だから、交際していることは二人だけの秘密なの。
唯は同じ高校に通う一つ歳下の後輩だ。
金髪で派手な見た目だけど、性格は大人しい。ちょっとダウナー系で、眠たそうな二重のお目めがとっても可愛いのだ。
私たちの関係はすごく進んでいる。『大人の恋愛』をしていると言っても過言ではない。『性が乱れに乱れまくっている』と言い換えてもいいと思う。
あまり大きな声では言えないけれど……この前、私たち手を繋いだの!
まだ付き合って三ヶ月なのに進展しすぎだよね。高校生らしからぬ大人の恋愛だよね。これが映画だったらR18だよ!
一年後にはキスもするだろうし、五年後には同じベッドで互いの素肌を重ね合い……きゃー! 五年でそれは早い! 進みすぎ! 私ったら大人すぎるー!
今日は唯が家に泊まりにくる。
両親は仲良く旅行中なので、この家には私しかいない。
両親の不在中、恋人が家に泊まりにくる……とすれば、大人の私たちがやることは一つだけ。
そう……テレビゲームだ。
今日は唯と朝までゲームするつもりなの。
大人だから、寝なくても大丈夫だよっ!
でも、せっかくのお泊り会だもん。遊ぶだけじゃもったいないよね。
手を繋いだり、ひざ枕したり、そういう恋人っぽいこともしてあげようっと。
唯はお子様だから、大人の私がリードしてあげなきゃ!
唯……今夜は寝かさないぞっ?
れっつ、朝までゲーム!
◆
ピンポーン。
自宅のインターホンが鳴った。
きっと唯が泊りに来たのだ。
「はーい! 今行くー!」
私は小走りで玄関に向かい、ドアを開けた。
「こんばんは、
唯は抑揚のない声で私に挨拶した。
「いらっしゃい! 相変わらず元気ないなー、唯は」
「絵音先輩と一緒にしないでください。わたし、感情表現は得意じゃないですから」
「むぅ。うちら付き合ってるんだから、先輩って言うのやめようよ」
頬をふくらませて抗議すると、唯は「めんどくさいです」と一蹴した。
私たちの関係は秘密なので、校内で呼び捨てはマズい。
だから、唯は未だに私のことを「絵音先輩」と呼ぶんだけど……。
「せめて二人きりのときは名前で呼んでよぅ」
「じゃあ、のんちゃんで」
「誰がのんちゃんか!」
唯はほんの少し広角を持ち上げて、私の頭をぽんぽんした。
子ども扱いするなっ!
私のほうがお姉ちゃんなんだからね!
「気が向いたら名前で呼びます」
「あ、ちょっとぉ! まだ話は……」
「おじゃましまーす」
唯は気怠そうに靴を脱ぎ、我が家に上がった。
「もう。唯よりも私のほうがお姉ちゃんなのにー……」
文句を垂れつつ、前を歩く唯の後ろ姿を見る。
唯はワイシャツの上にチェック柄のベストを着て、下はダークグリーンのスカートだった。すらりと伸びた脚はタイツに包まれている。
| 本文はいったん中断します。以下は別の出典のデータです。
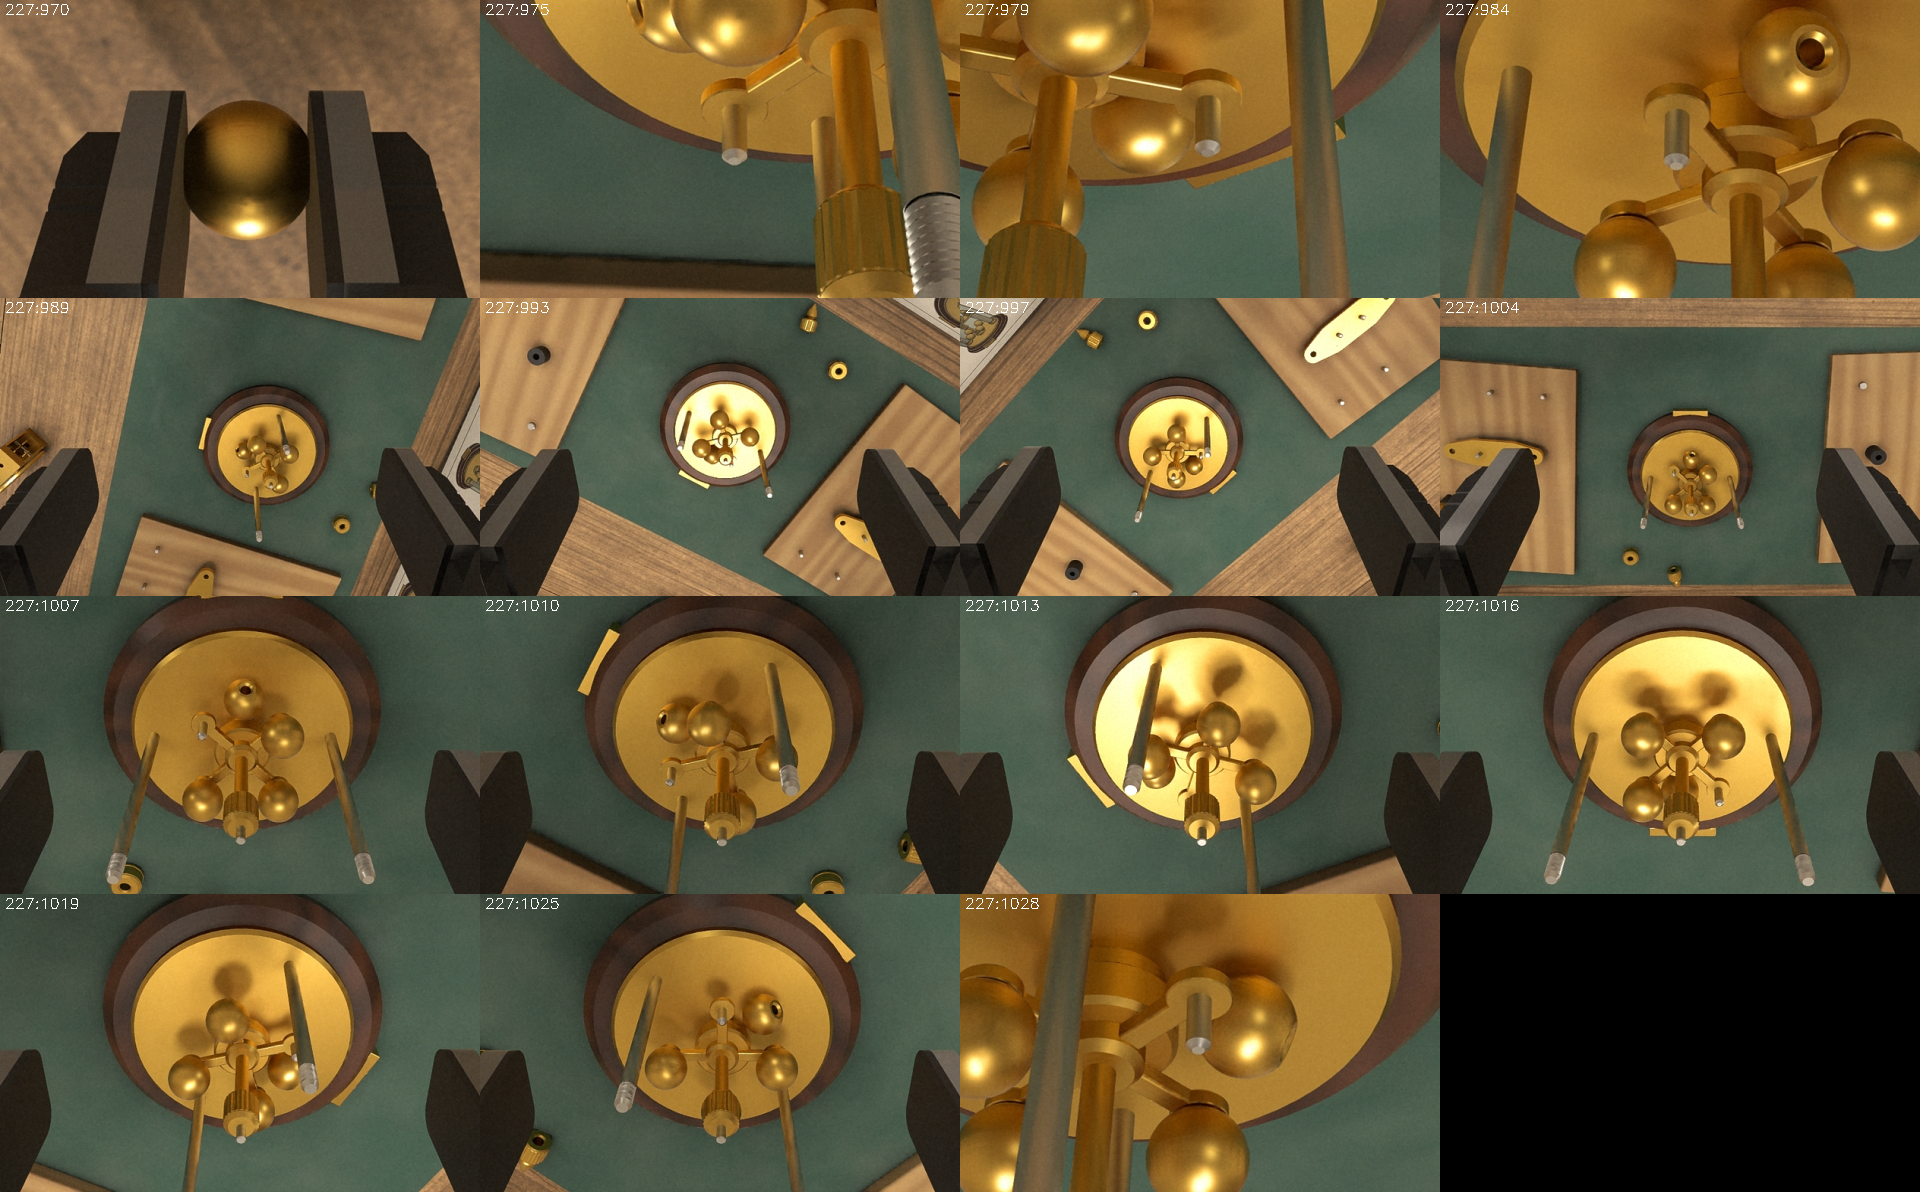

対する私は、パーカーにデニムの短パンという服装……ま、まぁ? 服だけで大人かどうかは判断できないからね? お姉ちゃんの座は譲らないよ?
どうにか自尊心を保った私は、唯をリビングのソファーに座らせた。彼女の隣に私も座る。
「ときに絵音先輩。今日、ご両親はいないんですよね?」
「うん。いないよ」
「そっか……わたしたちの夜の営みを邪魔する人はいないんだ……」
唯は無表情のまま、小さくガッツポーズをした。
夜の営みってなんのことだろう。私にはよくわからない。
「そんなことより、唯! 今日はゲームしよ! 朝までゲーム!」
「えっ……朝までですか?」
唯は露骨に嫌な顔をした。
「絵音先輩。もしかして、寝ないつもりじゃ……」
「当たり前じゃん。大人だから寝なくてもへーきだもん!」
「却下です」
唯は両腕をクロスして大きなバッテンを作った。
「だ、だめなの?」
「はい。二人きりのお泊まり会ですから。夜の営みも大事です」
「でた、謎のワード『夜の営み』! それ、よくわかんないんだけど……」
でも、唯が嫌がることはしたくない。
仕方ないよね。お姉ちゃんの私が我慢するしかないかー。
「唯とゲームするの、楽しみだったんだけどな……」
唯もゲーム好きだから、喜んでくれると思ったのに……残念だ。
いじけていると、隣で唯が嘆息した。
「……はぁ。わかりましたよ、絵音先輩。ゲームしましょう」
「ほんとに!?」
「ただし、ちょっとは寝る時間もください。夜の営みも楽しみなので」
「またでた! それさっきからなんなの!?」
「営みは営みでしょう?」
「そ、そっか……わかったよ」
営みの意味はよくわからないけど、私は唯の提案を受け入れた。
先輩だから、後輩のワガママくらい聞いてあげないとね!
私は早速ゲームの準備をした。
先週発売されたばかりの格闘ゲームを起動させて、互いにコントローラーを握る。
キャラクターを選択すると、対戦が始まった。二本先取の三本勝負だ。
「絵音先輩。罰ゲームありにしましょう」
「いいよ。何にする?」
「わたしが勝ったらキスしてください」
「なんだ、それくらい……ってうえぇぇぇ!? キ、キス!?」
慌てて隣を見る。
唯はゲーム画面を見たまま「そうです」と静かにつぶやいた。
「そうです、じゃないよ! キスなんて、そんな……!」
「絵音先輩。画面見ないと負けますよ?」
「それどころじゃないんですけど!?」
ツッコみつつ、私は前を向き直した。
唯とキス。
そんなドキドキすること、まだ考えたこともない。私のプランでは、キスは付き合って一年後の話なのだ。
再び隣をちらりと見る。
唯の色っぽい艶やかな唇が目に飛び込んできて、おもわず頰が熱を持つ。
動揺した私は上手くプレイができず、一本目の勝負は敗北を喫した。
「ストップ! たんま!」
私は慌ててポーズを取り、ゲームを中断した。
「どうしました、絵音先輩。おトイレですか?」
「ちっがーう! 罰ゲームの内容だよ!」
「何か変ですか?」
「変っていうか、その……キスはまだ早くない?」
もじもじしながら言うと、唯は盛大に嘆息した。
「はぁ……これだからお子様は」
「な、なにおぅ!」
「いいですか、絵音先輩。付き合って三ヶ月も経つのに、キスさえしてないカップルなんていませんよ」
「そ、そうなの?」
「はい。むしろ、そっちのほうが変です」
なんてことだ。
最近の若い子の性は乱れている!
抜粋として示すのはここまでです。